CAPE TOWN, South Africa—Ten-year-old Marissa Naidoo, who was kidnapped from her primary school, murdered and stuffed in a suitcase, was buried Wednesday as the government released statistics showing that 51 South Africans are killed in an average day.
Eleven years after the advent of multiracial democracy, South Africa remains one of the world’s most crime-ridden societies, a legacy of years of violent suppression during the apartheid era.
Nonetheless, the government has made big strides toward its target of cutting violent crime by 7 percent per year.
The police report said that 18,793 people were murdered in the fiscal year April 2004 to March 2005, down 5.2 percent from the 19,824 reported the previous year.

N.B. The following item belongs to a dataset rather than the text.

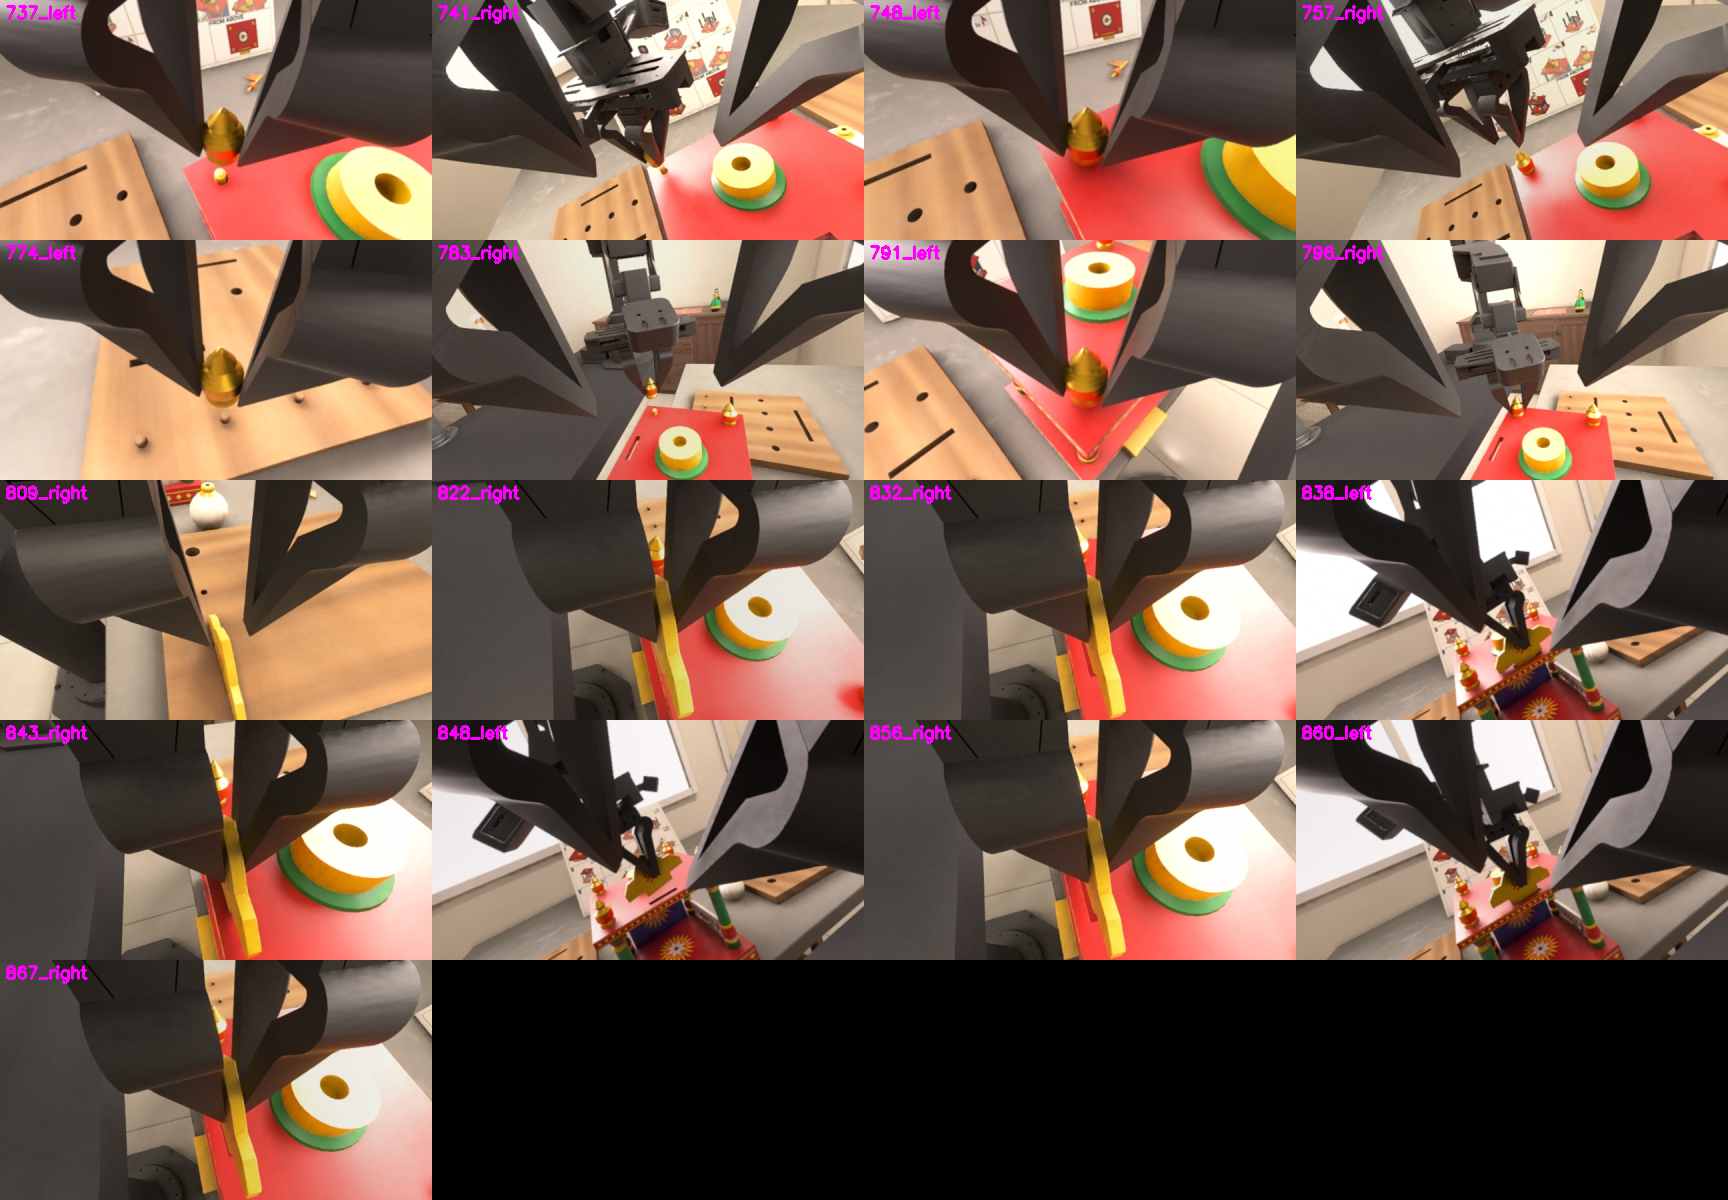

The report said there were 24,516 attempted murders—down 18.5 percent on 2003/2004. Police officials said this was largely thanks to a government amnesty which persuaded people to surrender some 90,000 unlicensed firearms.
Reported rape rose by 4.5 percent to 55,114 cases, and indecent assault was also higher than the previous year.
At the birth of its new democracy in 1994, South Africa had the world’s highest homicide rate of 67 per 100,000—largely as a result of murders in the country’s impoverished and overcrowded townships.
The rate fell to 40 per 100,000 in 2004, behind Colombia at 67 per 100,000 and Jamaica at 59 per 100,000.
But this compares to rates of some 6 per 100,000 in the United States and 3 per 100,000 in Britain, according to figures from the international police organization Interpol.
“South Africa is really off the scale compared to most other countries,” said Anton De Plessis, head of the crime and justice program at the Institute for Security Studies.